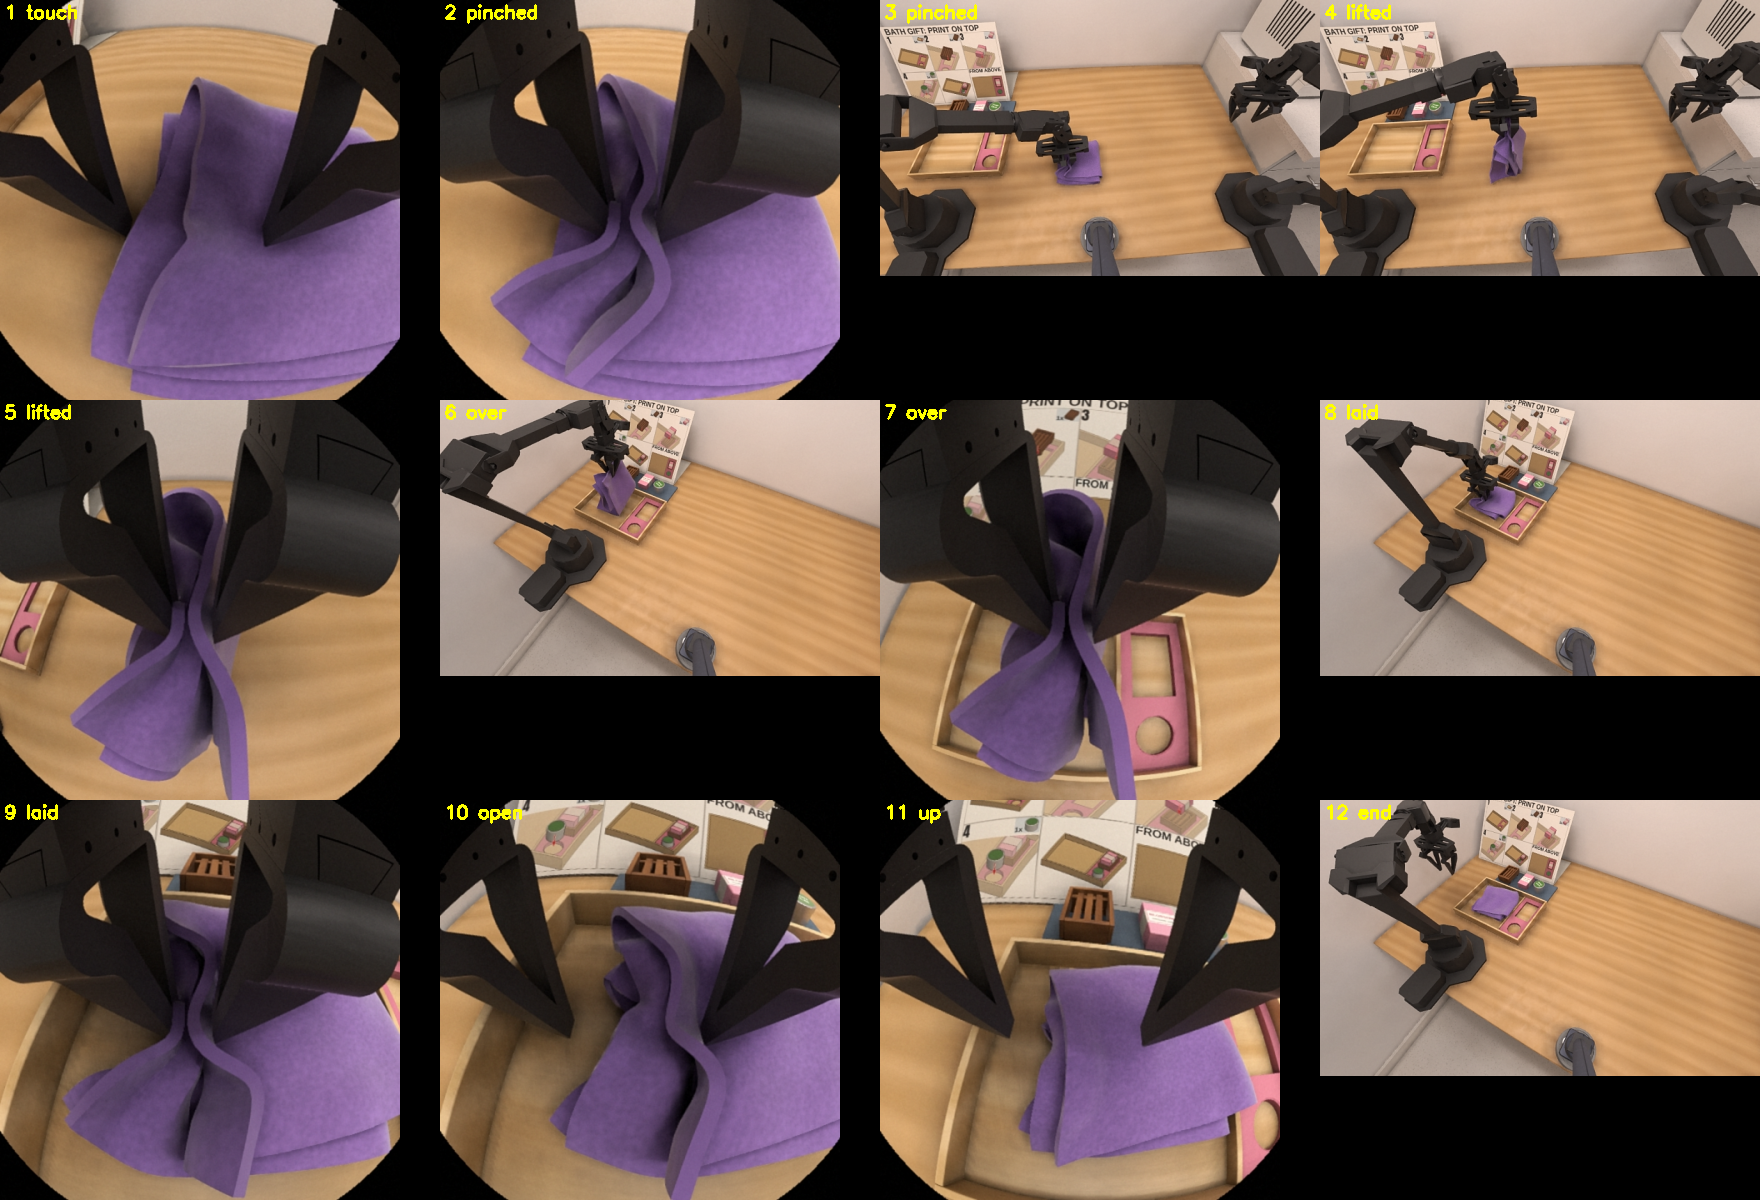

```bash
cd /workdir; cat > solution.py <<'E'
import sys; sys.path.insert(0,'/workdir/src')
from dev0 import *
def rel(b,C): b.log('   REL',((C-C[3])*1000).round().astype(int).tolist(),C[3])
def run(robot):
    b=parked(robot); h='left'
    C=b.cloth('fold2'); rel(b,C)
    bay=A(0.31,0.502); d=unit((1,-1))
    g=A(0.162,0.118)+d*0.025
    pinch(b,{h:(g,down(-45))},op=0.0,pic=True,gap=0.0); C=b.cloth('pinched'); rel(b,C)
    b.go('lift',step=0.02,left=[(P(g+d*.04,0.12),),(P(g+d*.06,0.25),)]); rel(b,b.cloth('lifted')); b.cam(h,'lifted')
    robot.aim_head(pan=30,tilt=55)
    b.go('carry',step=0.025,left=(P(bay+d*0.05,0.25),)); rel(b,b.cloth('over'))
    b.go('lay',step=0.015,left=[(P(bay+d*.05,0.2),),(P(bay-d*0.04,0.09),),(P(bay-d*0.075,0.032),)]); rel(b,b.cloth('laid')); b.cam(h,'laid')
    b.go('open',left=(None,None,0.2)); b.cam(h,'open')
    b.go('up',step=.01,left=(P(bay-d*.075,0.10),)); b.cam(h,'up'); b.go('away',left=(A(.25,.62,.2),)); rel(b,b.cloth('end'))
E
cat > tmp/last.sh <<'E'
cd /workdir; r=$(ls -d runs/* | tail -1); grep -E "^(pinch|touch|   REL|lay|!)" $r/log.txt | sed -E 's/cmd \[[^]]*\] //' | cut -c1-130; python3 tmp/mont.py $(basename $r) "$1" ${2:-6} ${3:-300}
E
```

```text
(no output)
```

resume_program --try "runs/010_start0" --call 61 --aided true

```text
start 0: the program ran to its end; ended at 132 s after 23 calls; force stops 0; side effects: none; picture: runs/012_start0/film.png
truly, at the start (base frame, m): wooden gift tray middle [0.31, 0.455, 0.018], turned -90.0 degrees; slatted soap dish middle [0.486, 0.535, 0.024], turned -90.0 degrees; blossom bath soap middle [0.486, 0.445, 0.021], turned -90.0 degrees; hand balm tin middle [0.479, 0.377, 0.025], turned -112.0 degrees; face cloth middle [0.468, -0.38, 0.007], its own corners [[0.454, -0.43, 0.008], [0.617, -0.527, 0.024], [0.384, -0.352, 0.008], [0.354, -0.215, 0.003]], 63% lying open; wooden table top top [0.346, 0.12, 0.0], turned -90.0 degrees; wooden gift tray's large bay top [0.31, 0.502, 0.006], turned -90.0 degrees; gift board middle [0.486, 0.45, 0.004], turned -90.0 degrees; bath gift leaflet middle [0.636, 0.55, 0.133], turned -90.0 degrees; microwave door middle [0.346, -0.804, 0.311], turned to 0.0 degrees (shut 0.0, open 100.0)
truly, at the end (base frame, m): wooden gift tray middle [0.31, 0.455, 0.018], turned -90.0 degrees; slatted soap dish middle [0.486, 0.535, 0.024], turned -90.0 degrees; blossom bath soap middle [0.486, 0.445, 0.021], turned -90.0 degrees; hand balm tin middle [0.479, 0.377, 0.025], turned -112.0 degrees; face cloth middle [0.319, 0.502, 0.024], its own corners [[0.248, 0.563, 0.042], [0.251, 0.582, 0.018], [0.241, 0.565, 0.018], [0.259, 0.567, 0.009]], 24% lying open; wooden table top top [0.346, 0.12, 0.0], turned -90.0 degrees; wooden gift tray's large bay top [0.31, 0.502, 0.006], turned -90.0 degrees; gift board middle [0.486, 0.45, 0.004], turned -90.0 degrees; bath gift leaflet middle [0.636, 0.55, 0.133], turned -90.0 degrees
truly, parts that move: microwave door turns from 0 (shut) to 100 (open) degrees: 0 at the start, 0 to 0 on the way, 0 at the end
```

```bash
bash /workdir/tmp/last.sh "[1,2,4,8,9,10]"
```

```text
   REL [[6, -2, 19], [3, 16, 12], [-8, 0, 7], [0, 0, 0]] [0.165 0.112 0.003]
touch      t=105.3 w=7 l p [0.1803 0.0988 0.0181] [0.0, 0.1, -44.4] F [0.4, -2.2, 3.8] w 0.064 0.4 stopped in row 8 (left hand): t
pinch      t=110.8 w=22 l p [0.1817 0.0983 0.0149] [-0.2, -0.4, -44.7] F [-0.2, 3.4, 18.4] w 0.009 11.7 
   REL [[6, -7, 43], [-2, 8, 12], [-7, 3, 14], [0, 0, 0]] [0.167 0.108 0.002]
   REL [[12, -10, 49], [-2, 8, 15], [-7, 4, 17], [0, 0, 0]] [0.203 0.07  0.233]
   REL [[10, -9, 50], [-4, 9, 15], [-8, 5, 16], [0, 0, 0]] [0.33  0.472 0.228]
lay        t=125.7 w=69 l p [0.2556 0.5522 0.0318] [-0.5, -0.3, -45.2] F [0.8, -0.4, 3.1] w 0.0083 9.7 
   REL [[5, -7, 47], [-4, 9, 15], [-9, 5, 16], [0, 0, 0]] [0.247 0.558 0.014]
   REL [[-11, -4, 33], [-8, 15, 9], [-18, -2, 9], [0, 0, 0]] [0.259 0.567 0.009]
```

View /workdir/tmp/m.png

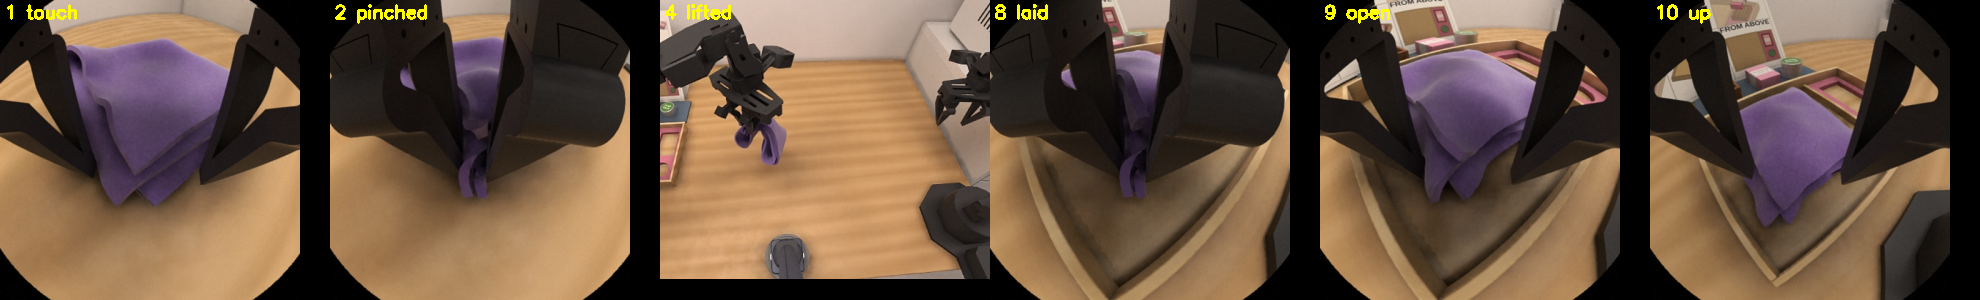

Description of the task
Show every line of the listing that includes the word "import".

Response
import sys; sys.path.insert(0,'/workdir/src')
from dev0 import *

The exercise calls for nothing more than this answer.